De werknemer heeft naast zijn loon ook recht op een eindejaarspremie en vakantiegeld. De eindejaarspremie wordt via het waarborgfonds betaald (uit de bijdrage die hier verderop wordt besproken). Gezien ze al verrekend zit in deze bijdrage, nemen we ze niet opnieuw op in de tabel, maar hieronder kan je de percentages terugvinden die het waarborgfonds bij de berekening hanteert.

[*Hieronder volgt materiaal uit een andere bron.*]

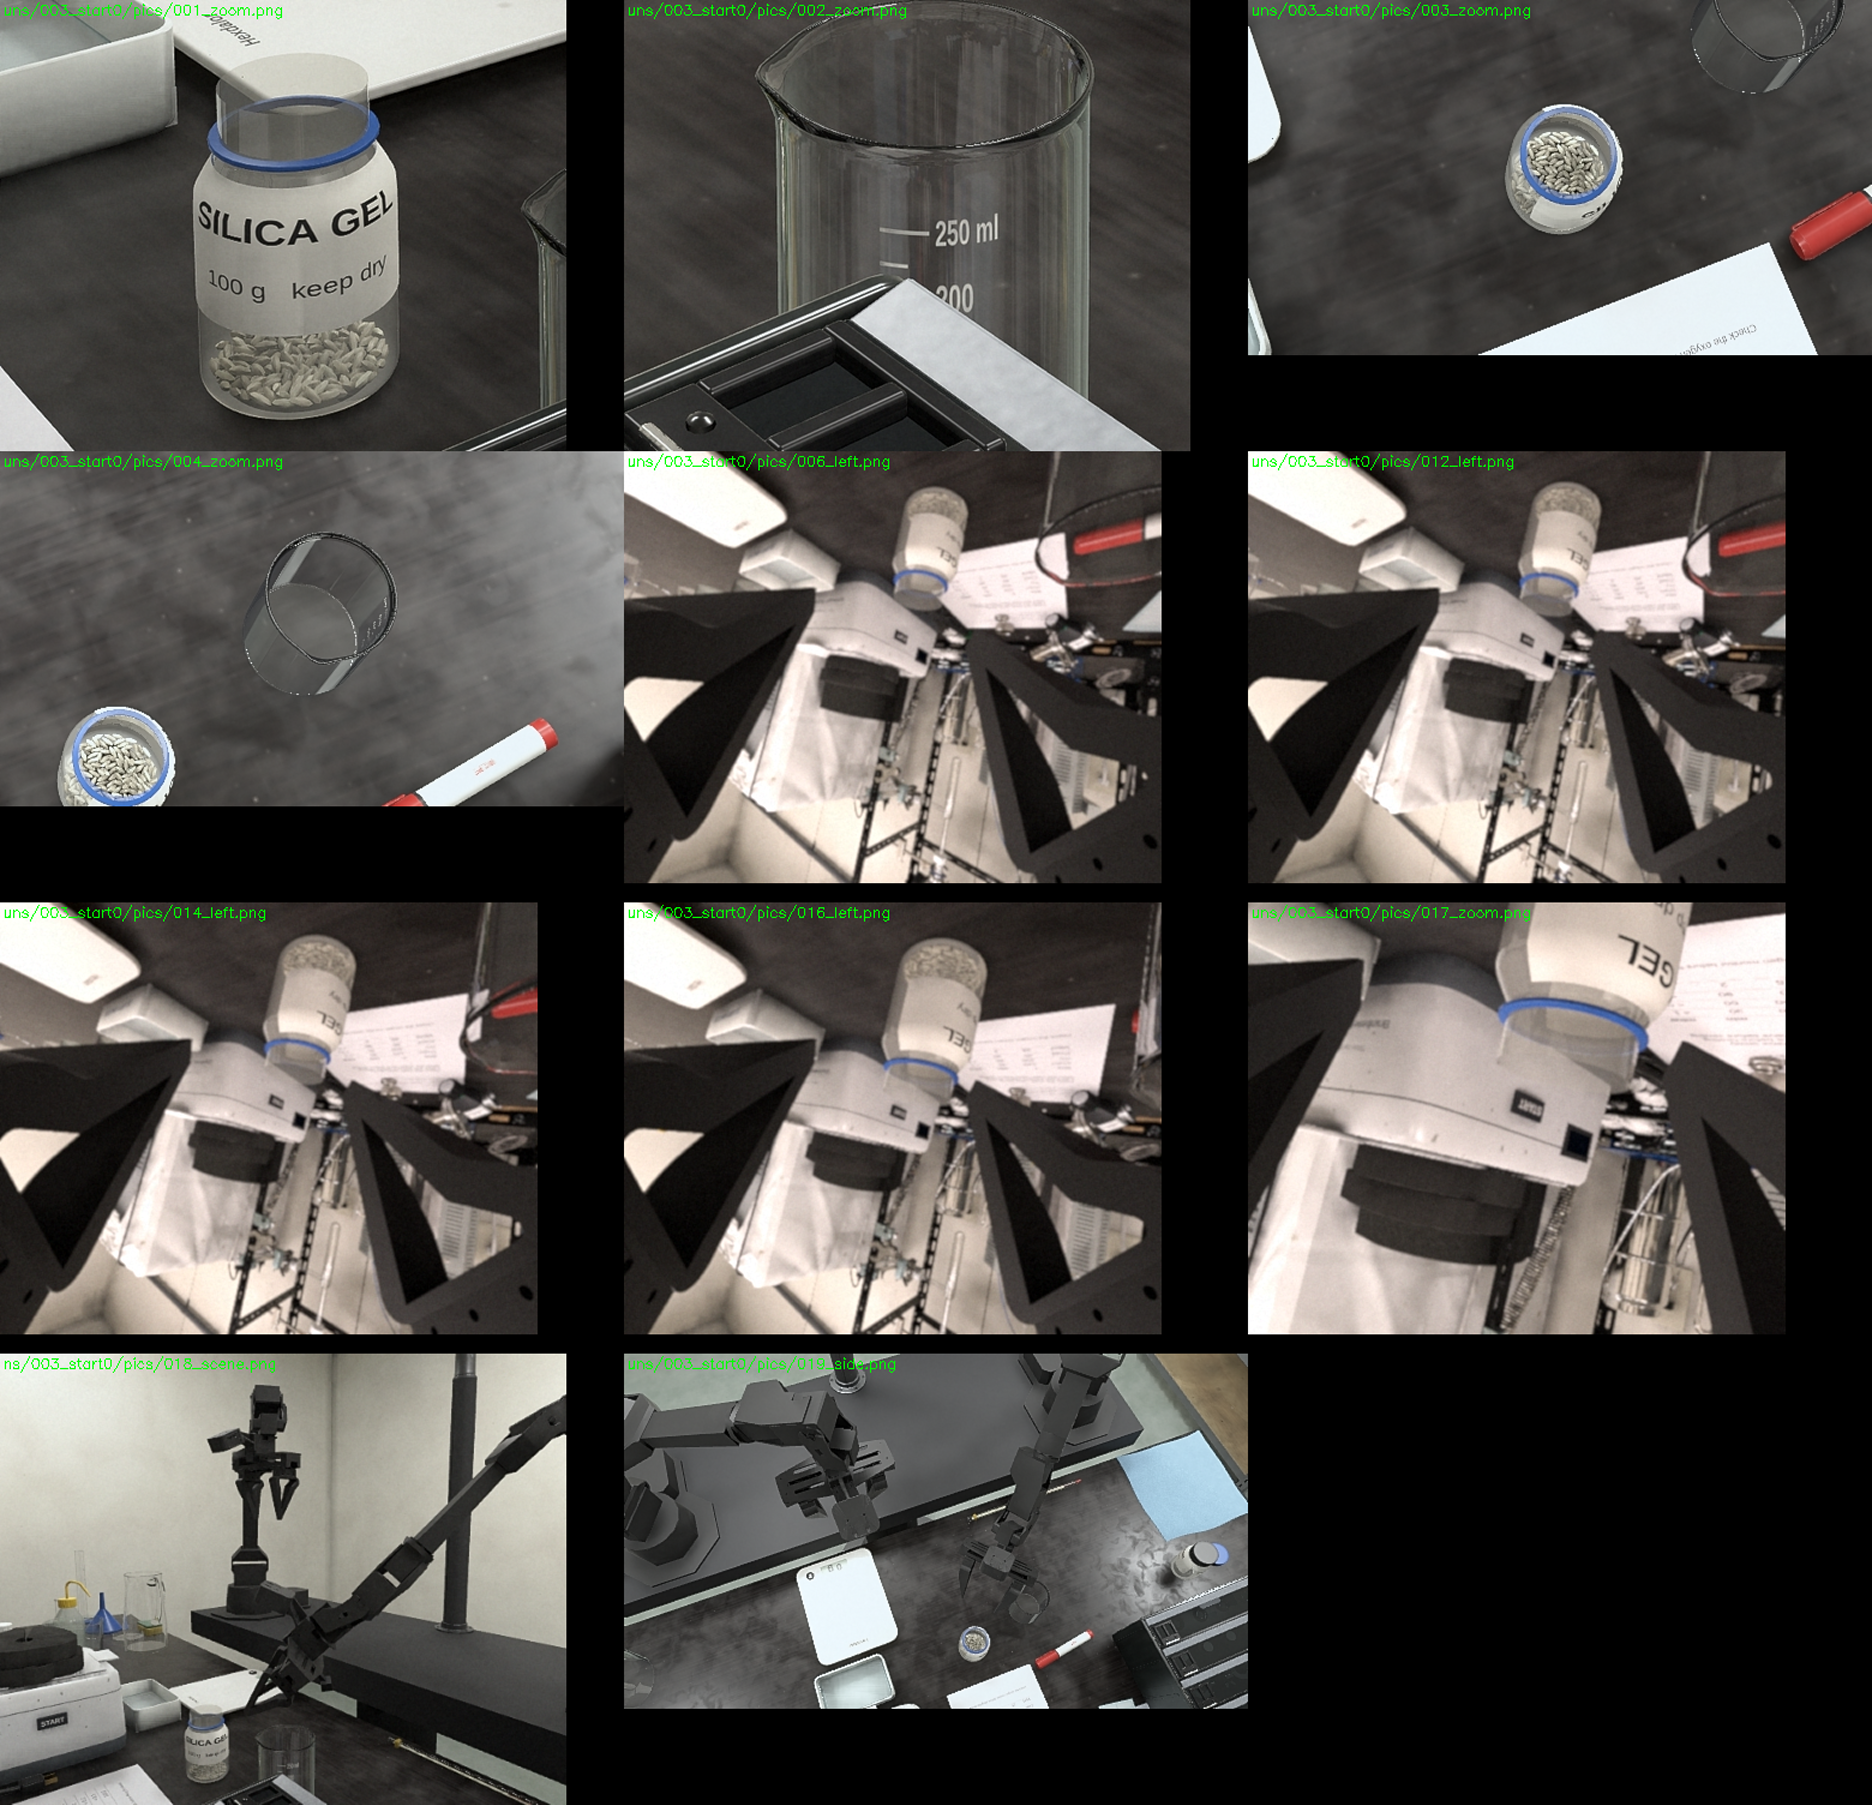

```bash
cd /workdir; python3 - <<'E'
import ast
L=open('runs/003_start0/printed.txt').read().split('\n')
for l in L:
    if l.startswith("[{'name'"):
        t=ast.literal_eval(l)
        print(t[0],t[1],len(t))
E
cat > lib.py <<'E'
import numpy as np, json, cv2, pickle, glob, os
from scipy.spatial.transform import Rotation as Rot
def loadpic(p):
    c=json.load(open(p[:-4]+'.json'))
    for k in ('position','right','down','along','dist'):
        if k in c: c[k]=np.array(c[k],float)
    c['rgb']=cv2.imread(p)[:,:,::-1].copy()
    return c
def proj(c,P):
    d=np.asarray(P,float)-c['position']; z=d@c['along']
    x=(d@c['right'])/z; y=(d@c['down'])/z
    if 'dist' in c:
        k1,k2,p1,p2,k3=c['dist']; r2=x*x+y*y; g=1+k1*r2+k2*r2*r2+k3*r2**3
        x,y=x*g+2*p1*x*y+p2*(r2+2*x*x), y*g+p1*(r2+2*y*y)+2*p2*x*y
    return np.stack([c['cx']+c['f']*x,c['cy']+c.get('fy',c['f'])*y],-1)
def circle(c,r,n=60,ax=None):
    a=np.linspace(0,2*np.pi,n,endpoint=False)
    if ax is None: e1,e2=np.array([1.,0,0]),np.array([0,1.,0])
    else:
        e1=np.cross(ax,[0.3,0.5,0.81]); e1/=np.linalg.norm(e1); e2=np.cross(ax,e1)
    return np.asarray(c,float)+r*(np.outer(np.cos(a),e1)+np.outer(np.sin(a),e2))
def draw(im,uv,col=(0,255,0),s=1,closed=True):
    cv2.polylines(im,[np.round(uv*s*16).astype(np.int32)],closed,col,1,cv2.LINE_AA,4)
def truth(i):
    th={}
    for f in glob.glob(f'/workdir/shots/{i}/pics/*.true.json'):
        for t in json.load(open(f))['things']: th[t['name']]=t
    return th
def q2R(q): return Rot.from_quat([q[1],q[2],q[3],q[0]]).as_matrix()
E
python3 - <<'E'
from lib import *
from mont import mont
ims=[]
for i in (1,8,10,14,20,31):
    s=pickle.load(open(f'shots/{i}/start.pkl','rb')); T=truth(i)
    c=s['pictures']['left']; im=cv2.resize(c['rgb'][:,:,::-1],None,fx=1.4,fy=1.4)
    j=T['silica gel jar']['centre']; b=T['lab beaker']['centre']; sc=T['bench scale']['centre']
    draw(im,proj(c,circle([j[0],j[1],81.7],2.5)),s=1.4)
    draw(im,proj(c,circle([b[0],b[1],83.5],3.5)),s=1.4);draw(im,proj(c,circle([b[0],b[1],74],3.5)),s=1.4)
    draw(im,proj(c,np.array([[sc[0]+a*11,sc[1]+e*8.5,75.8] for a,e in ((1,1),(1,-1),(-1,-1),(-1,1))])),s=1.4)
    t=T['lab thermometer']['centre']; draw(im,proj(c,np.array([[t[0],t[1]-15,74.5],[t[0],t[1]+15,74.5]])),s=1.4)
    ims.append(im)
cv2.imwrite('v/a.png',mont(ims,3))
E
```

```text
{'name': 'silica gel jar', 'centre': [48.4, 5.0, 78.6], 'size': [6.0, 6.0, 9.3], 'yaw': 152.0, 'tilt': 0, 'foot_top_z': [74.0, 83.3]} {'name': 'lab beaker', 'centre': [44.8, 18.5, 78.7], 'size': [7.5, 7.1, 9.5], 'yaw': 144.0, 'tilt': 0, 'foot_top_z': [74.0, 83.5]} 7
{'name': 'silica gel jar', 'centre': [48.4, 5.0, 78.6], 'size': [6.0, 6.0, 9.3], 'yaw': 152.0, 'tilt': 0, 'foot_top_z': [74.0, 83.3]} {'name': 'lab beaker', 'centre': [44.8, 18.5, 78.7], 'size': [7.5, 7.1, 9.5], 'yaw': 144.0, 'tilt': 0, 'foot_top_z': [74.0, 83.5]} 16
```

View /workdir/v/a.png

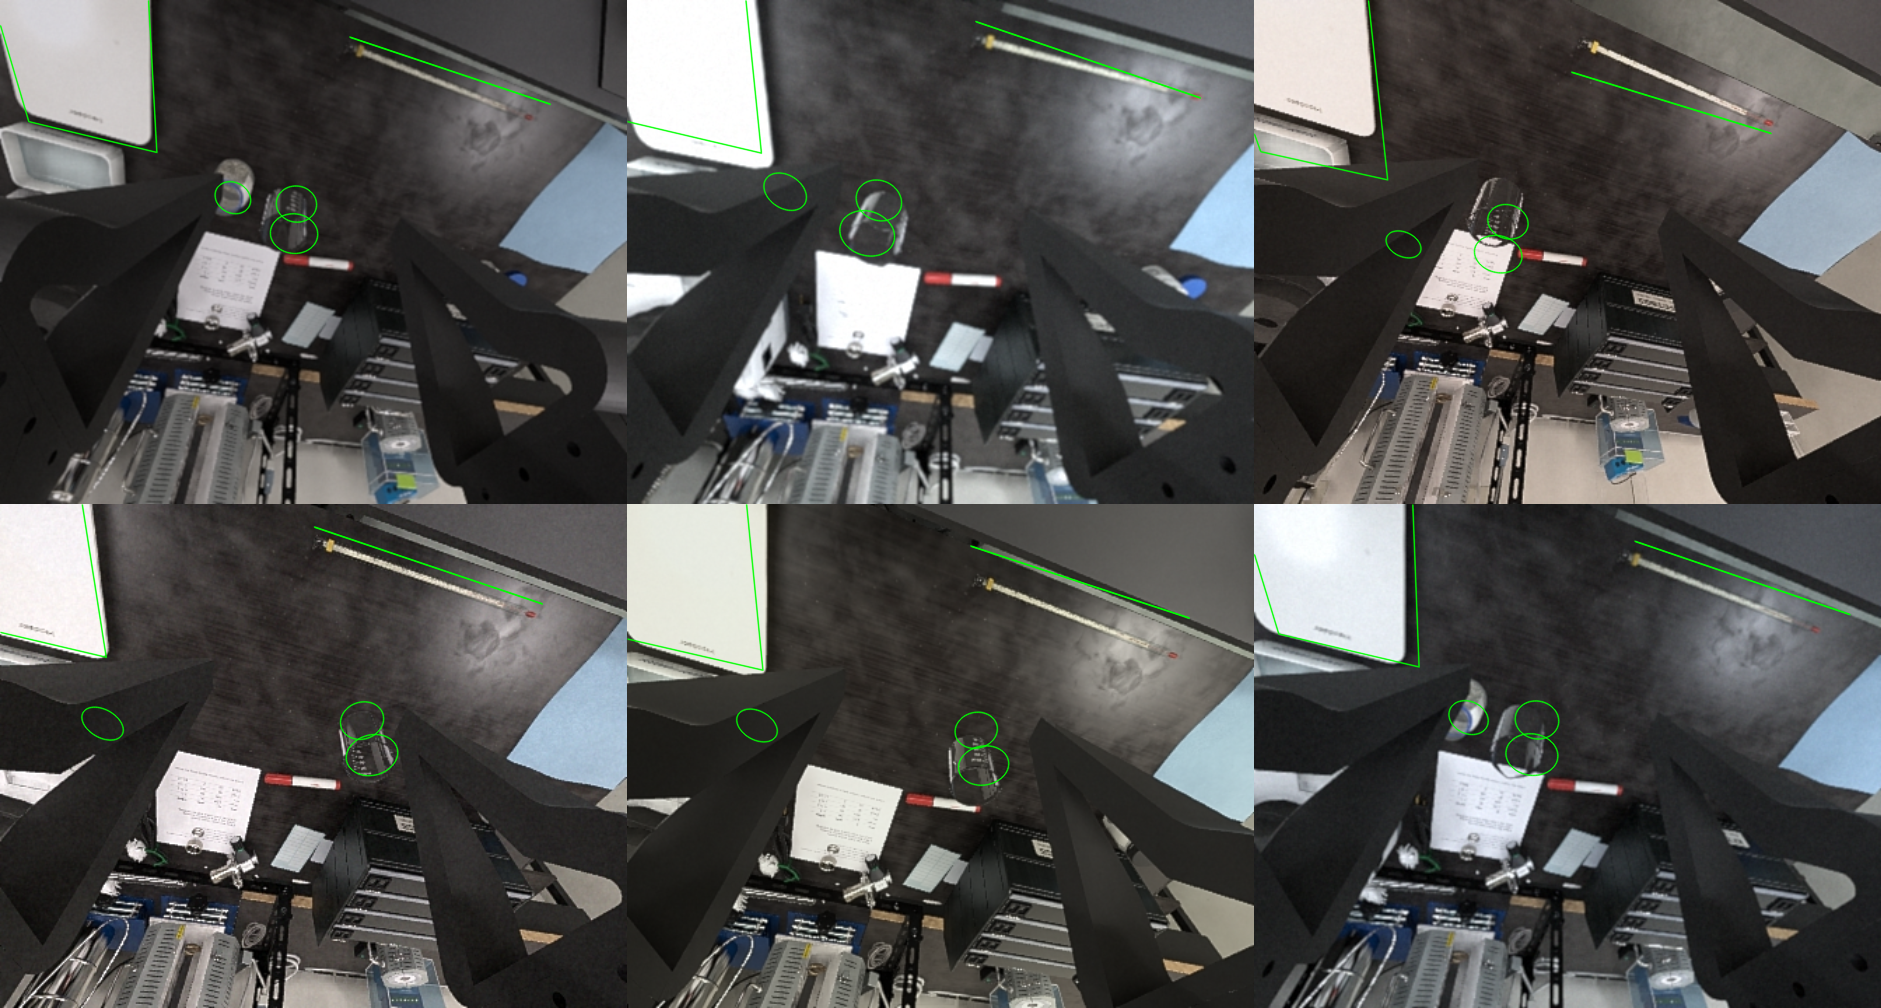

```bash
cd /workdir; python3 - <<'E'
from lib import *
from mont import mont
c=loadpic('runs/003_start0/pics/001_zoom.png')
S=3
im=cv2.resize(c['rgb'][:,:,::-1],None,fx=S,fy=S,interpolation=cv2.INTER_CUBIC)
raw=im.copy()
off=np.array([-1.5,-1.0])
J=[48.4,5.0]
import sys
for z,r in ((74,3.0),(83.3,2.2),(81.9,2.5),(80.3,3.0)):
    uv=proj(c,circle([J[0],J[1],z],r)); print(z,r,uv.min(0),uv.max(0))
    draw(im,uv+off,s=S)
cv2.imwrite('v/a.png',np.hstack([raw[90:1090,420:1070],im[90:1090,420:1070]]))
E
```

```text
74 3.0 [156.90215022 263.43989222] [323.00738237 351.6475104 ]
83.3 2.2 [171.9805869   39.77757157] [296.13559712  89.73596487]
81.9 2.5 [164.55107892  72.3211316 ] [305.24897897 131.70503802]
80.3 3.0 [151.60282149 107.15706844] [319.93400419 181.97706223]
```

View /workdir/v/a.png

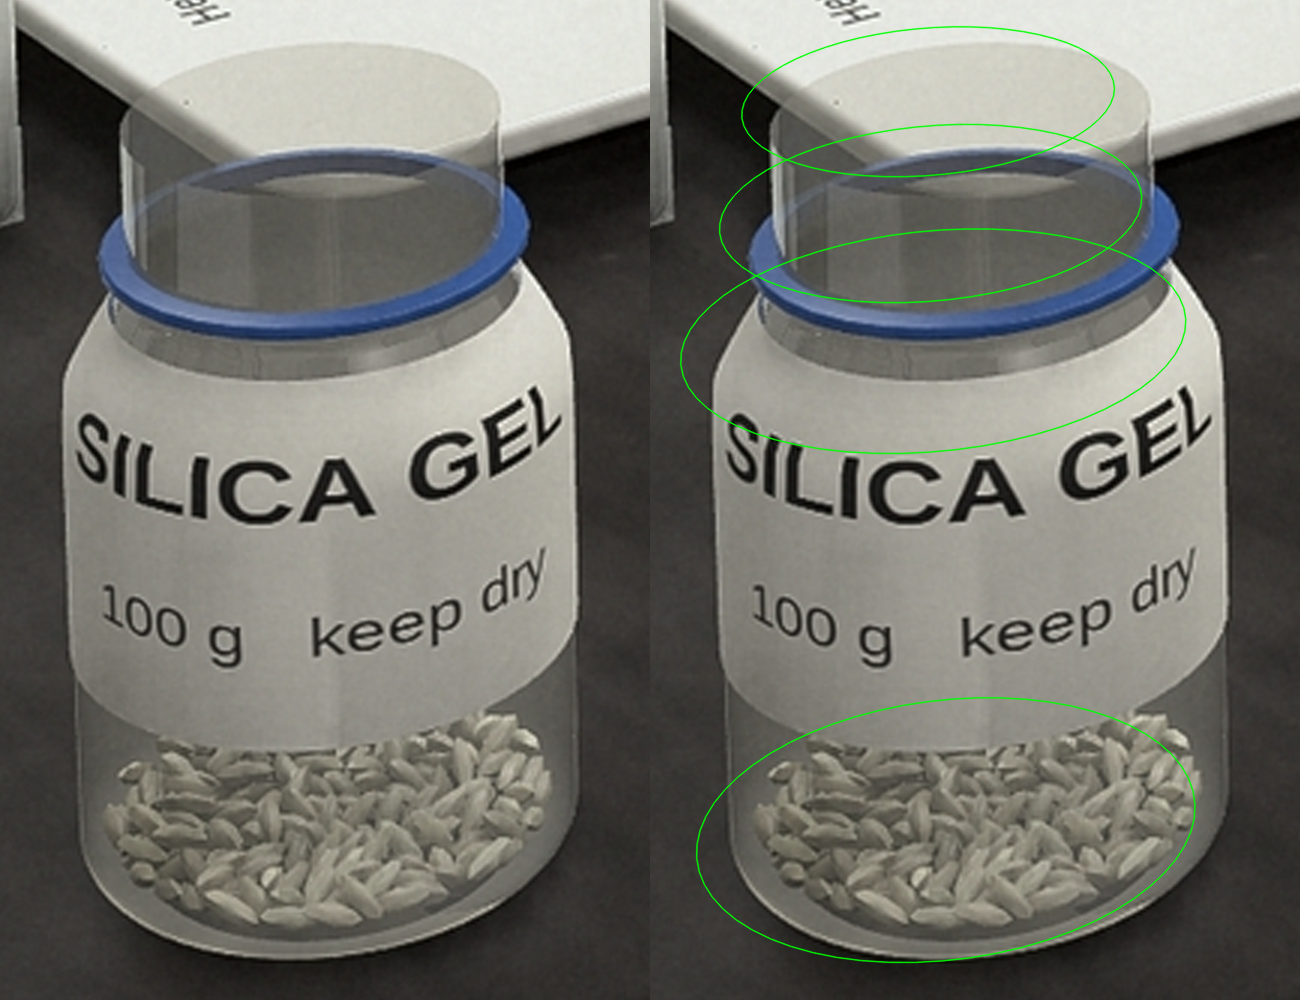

Hoogte van eindejaarspremie | |
---|---|
Sector | % van het brutoloon (à 108%) |
Bloemisterij | 6,25% |
Boom- en boskwekerij | 8,33% |
Fruit- en groenteteelt | 7,55% |
Landbouw | 6% |
Het vakantiegeld komt hieronder aan bod.
De sociale werkgeversbijdragen (patronale bijdragen) voor arbeiders in vast dienstverband bedragen 25% op 108% van het brutoloon (bij seizoenarbeiders wordt dit helemaal anders berekend. Zie verder voor deze info). Waarom 108%? Het verschil met de bedienden zit in de uitbetaling voor jaarlijkse vakantie. Het vakantiegeld (het zgn. enkel vakantiegeld) aan bedienden wordt rechtstreeks aan hen betaald, en daar wordt meteen ook een sociale bijdragen op berekend aan de sociale zekerheid. Het vakantiegeld aan arbeiders loopt met een omweg via de RJV (rijksdienst voor jaarlijkse vakantie), berekend op het brutoloon. Opdat men ook daar sociale bijdragen op kan aanrekenen, trekt men bij arbeiders de berekeningsbasis op tot 108%.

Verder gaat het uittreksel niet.